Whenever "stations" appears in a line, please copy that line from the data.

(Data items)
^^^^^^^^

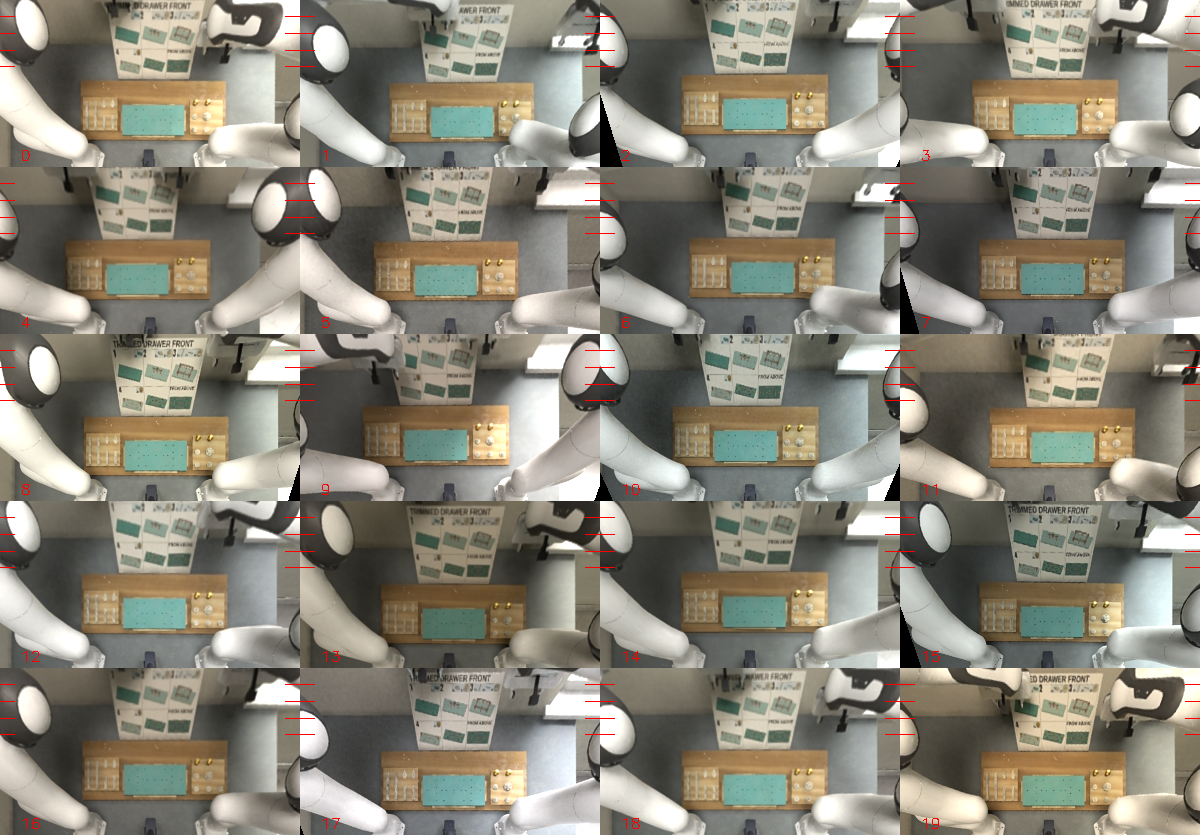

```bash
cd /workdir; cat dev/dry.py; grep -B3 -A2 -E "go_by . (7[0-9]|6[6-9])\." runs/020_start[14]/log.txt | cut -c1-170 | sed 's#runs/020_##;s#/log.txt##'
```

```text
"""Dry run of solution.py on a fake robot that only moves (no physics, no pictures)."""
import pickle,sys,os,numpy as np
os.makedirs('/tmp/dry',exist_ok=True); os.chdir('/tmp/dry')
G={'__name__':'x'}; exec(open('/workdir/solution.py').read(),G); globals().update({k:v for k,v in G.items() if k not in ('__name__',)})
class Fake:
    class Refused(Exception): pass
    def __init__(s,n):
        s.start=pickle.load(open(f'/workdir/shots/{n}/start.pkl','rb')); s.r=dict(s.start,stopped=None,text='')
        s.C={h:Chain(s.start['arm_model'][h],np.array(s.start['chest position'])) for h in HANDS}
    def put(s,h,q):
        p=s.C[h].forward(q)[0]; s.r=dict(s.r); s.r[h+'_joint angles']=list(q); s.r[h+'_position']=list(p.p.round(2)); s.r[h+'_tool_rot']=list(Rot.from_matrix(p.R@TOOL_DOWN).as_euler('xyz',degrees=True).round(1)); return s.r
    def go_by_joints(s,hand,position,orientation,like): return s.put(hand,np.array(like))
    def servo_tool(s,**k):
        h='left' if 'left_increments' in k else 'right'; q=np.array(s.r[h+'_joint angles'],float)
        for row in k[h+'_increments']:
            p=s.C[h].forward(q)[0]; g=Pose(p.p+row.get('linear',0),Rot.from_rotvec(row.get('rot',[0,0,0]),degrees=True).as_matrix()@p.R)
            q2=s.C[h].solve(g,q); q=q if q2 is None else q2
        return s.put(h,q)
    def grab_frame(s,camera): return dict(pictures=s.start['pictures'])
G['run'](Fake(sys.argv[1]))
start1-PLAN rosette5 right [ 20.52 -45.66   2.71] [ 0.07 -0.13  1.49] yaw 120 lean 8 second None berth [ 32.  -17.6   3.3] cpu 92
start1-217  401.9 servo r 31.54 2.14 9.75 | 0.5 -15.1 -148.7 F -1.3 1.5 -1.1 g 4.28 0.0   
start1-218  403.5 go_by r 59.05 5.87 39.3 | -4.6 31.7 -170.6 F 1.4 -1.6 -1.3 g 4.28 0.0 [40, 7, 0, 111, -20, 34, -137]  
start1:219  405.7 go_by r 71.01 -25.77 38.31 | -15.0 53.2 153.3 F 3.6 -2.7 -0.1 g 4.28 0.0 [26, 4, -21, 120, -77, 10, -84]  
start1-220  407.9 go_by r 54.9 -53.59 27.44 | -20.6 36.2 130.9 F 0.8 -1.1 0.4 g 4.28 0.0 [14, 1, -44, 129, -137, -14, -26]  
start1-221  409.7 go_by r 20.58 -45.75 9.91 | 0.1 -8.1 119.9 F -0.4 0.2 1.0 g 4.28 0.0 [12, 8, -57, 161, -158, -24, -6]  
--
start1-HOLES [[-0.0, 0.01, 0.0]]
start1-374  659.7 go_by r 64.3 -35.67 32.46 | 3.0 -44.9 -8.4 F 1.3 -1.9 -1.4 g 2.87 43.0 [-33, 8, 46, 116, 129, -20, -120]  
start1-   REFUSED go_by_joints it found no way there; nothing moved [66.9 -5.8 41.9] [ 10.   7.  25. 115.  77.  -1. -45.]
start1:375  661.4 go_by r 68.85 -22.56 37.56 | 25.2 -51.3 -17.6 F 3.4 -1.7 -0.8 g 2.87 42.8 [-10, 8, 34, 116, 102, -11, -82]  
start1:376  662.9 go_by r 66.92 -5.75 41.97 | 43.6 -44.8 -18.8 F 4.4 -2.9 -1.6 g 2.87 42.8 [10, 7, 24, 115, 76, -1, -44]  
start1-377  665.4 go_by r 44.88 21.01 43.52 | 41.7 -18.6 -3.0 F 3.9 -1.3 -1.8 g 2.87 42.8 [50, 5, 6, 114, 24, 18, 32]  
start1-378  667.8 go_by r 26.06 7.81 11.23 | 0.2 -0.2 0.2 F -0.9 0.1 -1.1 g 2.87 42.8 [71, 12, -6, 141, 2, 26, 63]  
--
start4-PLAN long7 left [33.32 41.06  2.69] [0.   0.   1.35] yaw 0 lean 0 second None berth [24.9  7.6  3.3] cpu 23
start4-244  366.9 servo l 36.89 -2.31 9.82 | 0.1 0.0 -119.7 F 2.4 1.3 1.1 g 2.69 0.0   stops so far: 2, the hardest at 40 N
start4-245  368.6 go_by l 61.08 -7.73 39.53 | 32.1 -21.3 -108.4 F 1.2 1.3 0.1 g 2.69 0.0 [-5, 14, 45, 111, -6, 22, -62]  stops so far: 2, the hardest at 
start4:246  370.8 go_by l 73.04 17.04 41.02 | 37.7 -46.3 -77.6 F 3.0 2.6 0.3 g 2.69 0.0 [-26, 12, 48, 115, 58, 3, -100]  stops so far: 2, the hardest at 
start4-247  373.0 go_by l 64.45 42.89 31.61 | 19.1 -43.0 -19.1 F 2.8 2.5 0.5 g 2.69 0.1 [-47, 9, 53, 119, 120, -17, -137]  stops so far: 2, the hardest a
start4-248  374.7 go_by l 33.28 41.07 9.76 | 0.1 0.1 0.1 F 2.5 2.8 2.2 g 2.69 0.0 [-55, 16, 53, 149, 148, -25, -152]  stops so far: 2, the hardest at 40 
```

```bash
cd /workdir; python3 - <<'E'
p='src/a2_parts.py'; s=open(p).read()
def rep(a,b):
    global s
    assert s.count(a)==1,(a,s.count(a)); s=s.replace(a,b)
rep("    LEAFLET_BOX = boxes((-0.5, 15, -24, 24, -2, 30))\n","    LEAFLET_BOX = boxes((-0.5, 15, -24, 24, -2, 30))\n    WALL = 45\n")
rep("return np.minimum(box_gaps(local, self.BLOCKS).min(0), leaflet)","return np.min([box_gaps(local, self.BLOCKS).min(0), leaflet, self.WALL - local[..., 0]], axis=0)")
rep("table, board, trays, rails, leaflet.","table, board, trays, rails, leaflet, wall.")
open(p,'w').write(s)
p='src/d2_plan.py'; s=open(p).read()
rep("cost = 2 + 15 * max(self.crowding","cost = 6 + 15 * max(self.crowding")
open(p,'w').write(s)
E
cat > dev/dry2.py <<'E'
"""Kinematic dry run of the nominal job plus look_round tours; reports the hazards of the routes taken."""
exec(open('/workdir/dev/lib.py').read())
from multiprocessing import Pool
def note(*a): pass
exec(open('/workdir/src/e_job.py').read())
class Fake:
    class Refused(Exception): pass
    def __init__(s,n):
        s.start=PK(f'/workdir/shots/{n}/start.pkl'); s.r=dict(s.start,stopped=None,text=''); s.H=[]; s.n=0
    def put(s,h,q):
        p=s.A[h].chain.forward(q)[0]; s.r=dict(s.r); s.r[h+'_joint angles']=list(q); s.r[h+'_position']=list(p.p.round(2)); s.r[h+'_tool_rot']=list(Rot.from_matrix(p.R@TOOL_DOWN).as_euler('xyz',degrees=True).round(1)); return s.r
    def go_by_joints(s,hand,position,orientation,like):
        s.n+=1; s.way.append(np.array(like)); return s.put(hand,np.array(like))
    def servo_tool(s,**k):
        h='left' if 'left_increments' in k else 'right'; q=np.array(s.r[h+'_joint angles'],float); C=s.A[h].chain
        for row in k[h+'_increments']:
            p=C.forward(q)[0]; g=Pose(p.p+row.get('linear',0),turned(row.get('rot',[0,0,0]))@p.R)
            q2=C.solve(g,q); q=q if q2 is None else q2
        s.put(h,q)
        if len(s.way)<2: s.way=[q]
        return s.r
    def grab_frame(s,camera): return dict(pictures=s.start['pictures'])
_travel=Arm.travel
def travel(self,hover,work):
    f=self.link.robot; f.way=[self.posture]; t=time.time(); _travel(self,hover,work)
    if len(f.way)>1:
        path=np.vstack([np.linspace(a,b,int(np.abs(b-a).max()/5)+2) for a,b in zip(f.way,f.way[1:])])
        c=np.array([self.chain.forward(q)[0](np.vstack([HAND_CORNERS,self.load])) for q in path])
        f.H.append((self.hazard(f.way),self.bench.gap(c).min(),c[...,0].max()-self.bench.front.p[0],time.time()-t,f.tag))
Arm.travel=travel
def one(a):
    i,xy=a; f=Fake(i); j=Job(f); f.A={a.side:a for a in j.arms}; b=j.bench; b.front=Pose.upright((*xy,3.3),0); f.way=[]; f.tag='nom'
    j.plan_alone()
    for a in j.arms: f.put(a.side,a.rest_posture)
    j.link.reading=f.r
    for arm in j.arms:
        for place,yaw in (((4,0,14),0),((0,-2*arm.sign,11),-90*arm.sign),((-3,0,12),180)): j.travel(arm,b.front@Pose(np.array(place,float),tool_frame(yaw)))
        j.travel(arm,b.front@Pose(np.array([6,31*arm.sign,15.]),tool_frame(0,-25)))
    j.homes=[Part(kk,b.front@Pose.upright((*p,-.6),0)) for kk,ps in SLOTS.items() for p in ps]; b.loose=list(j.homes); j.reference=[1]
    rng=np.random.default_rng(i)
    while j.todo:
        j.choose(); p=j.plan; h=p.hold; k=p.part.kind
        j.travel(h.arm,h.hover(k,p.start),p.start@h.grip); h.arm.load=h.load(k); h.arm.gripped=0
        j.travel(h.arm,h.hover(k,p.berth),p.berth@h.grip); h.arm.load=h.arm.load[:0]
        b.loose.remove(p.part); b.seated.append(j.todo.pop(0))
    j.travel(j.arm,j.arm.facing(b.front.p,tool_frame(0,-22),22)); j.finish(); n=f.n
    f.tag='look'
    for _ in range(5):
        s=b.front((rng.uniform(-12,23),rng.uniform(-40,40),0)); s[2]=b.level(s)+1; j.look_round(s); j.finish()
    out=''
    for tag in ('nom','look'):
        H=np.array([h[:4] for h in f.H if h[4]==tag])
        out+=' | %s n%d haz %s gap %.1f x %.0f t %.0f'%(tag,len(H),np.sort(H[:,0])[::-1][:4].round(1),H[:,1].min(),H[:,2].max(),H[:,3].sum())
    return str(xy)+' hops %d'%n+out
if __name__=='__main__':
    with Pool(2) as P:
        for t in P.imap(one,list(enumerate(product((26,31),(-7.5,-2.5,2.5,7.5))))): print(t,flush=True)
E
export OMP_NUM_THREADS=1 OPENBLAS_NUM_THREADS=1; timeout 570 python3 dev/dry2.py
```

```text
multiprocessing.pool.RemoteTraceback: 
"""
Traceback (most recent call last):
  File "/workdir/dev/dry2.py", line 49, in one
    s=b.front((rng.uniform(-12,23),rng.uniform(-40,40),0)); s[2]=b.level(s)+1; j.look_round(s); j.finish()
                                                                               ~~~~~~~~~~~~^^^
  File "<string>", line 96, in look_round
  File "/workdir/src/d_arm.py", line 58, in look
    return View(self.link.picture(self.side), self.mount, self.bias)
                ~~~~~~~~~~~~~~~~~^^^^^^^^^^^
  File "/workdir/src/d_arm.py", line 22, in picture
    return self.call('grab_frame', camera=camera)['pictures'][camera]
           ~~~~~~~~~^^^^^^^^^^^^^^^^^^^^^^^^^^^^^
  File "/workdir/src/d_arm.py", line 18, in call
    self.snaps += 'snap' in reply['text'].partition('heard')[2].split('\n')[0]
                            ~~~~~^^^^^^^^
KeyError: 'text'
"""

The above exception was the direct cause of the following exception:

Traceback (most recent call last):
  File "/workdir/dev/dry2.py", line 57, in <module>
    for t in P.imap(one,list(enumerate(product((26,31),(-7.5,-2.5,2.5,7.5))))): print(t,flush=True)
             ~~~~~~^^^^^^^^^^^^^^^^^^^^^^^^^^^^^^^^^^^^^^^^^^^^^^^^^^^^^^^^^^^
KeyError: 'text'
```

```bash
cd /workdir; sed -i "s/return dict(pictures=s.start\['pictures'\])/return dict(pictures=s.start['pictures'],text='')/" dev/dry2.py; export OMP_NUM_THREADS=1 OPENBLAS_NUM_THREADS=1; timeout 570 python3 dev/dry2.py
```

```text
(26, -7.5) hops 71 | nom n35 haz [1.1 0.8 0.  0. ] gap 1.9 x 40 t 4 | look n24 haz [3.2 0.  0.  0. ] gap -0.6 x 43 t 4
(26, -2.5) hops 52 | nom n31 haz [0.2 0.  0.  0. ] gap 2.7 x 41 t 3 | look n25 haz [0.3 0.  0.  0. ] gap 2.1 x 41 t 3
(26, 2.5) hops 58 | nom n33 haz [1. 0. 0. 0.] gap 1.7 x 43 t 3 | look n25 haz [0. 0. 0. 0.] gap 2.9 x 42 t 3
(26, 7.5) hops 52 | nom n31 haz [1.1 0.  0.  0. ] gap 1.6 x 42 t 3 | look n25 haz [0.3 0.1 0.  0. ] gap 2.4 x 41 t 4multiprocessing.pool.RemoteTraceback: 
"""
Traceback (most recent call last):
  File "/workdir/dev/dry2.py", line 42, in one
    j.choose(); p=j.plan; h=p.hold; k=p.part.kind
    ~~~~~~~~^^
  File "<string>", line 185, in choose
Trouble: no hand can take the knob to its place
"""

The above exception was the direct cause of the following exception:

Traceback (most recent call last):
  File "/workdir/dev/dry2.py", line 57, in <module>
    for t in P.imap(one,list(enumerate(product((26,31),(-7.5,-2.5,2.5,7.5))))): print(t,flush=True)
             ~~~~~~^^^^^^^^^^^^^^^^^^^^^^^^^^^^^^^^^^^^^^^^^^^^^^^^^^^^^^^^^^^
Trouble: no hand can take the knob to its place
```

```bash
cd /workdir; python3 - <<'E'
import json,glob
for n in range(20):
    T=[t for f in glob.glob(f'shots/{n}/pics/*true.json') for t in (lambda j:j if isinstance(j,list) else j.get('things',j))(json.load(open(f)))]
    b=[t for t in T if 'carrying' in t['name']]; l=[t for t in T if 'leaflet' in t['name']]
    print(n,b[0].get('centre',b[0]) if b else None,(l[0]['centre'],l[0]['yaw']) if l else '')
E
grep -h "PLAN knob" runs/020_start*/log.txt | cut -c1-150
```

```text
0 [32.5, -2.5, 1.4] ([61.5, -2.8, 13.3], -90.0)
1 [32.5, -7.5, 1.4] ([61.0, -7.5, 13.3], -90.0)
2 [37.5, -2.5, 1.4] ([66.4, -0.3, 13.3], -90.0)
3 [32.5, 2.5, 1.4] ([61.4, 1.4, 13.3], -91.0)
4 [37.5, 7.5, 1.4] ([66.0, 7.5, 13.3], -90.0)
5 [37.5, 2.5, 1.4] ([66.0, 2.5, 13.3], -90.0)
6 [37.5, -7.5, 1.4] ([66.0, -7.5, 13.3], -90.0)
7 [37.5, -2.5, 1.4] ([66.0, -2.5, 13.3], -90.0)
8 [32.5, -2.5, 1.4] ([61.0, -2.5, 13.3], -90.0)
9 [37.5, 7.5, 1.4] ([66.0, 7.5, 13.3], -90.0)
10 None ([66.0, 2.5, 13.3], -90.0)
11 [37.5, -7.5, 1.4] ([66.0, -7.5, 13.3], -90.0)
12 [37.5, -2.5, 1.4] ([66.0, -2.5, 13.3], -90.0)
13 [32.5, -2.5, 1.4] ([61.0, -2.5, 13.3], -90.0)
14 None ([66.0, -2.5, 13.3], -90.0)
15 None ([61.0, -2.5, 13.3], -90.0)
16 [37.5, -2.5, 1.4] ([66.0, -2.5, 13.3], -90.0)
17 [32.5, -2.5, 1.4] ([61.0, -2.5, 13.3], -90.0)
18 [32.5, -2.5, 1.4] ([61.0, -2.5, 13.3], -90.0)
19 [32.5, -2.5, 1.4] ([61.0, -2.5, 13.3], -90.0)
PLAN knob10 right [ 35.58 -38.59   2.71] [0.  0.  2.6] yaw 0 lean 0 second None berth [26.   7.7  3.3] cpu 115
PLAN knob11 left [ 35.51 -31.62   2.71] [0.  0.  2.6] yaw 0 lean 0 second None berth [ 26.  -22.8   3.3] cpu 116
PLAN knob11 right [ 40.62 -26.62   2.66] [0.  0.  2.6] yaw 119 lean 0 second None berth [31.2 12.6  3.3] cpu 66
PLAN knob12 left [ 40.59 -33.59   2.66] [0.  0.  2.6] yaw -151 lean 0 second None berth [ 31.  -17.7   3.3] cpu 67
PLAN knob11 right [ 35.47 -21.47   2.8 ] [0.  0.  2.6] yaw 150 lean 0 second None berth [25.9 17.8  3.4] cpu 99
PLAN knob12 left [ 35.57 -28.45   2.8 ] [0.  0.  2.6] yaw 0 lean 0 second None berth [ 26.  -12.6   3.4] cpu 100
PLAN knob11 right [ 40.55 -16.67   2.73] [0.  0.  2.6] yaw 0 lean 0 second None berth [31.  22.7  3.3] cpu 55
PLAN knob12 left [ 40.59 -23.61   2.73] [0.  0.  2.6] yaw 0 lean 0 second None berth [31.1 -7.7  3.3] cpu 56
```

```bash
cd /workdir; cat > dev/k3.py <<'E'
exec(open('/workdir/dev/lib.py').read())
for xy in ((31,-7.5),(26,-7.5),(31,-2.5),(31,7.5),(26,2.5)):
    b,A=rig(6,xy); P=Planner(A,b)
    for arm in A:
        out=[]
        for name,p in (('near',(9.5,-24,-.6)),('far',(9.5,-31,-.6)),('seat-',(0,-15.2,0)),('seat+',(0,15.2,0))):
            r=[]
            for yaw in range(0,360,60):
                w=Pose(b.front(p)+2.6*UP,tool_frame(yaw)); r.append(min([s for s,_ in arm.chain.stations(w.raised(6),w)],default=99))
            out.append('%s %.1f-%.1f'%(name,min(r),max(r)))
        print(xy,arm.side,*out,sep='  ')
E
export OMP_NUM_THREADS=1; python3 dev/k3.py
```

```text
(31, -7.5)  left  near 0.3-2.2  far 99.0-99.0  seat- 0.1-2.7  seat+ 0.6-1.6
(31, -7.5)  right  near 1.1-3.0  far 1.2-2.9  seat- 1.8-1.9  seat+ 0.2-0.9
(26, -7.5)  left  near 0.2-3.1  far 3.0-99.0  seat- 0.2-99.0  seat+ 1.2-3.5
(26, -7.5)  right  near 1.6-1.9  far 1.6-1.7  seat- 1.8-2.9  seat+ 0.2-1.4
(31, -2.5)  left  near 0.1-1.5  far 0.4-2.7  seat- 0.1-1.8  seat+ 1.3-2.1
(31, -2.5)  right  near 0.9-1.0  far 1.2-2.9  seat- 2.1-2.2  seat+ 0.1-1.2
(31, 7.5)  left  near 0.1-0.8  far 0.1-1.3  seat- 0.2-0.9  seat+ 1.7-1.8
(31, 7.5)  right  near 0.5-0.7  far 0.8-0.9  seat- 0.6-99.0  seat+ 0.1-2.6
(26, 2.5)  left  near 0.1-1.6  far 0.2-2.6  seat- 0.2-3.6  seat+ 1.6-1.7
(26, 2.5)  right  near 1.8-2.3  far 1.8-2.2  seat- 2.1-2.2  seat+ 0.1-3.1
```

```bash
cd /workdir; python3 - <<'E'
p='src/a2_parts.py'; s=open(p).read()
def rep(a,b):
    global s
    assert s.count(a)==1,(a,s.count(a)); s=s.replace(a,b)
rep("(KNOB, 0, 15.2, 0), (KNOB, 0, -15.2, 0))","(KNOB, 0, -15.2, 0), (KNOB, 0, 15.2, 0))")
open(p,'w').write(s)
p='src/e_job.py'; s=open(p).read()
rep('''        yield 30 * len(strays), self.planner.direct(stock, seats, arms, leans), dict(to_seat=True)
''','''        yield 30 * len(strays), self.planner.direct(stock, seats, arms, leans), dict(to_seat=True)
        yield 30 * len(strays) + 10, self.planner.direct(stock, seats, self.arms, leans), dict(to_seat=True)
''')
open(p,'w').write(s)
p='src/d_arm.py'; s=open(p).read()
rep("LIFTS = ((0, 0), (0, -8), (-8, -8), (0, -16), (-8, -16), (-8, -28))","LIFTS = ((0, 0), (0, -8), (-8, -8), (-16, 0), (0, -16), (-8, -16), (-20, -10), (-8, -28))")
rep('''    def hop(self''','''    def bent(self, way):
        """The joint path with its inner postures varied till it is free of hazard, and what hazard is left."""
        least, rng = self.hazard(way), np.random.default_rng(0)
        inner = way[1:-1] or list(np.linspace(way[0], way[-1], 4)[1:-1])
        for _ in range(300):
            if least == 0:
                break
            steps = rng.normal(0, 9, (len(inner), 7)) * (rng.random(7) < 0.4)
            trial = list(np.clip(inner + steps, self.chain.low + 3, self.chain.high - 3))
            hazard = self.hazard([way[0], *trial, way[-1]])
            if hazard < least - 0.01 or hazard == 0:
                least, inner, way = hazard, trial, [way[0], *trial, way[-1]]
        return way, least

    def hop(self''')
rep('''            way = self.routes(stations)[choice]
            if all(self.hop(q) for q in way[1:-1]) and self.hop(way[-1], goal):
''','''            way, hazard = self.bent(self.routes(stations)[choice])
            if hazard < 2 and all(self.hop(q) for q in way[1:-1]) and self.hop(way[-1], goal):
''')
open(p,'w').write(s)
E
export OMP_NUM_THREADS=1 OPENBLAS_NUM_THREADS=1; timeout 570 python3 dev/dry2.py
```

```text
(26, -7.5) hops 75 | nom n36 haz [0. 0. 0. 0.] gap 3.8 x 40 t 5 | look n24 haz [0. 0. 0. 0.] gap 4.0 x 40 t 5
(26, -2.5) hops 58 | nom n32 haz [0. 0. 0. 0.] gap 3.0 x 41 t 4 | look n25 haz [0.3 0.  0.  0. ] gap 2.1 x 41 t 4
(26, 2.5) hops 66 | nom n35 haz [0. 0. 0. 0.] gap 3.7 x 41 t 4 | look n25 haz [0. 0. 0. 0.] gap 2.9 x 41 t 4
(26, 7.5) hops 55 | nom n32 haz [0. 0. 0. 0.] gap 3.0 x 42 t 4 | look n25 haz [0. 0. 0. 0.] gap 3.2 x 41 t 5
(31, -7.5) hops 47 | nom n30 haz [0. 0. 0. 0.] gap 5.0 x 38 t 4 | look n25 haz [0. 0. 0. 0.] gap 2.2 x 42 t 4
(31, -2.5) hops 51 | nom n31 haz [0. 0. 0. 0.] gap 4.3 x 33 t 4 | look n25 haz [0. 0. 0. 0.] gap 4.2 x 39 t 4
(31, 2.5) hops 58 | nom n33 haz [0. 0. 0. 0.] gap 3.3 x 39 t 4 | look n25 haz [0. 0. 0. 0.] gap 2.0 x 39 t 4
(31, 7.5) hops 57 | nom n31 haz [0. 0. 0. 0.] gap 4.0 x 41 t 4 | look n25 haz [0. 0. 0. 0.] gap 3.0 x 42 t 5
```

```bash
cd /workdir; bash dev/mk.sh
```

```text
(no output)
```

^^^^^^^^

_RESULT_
                w=Pose(b.front(p)+2.6*UP,tool_frame(yaw)); r.append(min([s for s,_ in arm.chain.stations(w.raised(6),w)],default=99))
rep('''            way = self.routes(stations)[choice]
''','''            way, hazard = self.bent(self.routes(stations)[choice])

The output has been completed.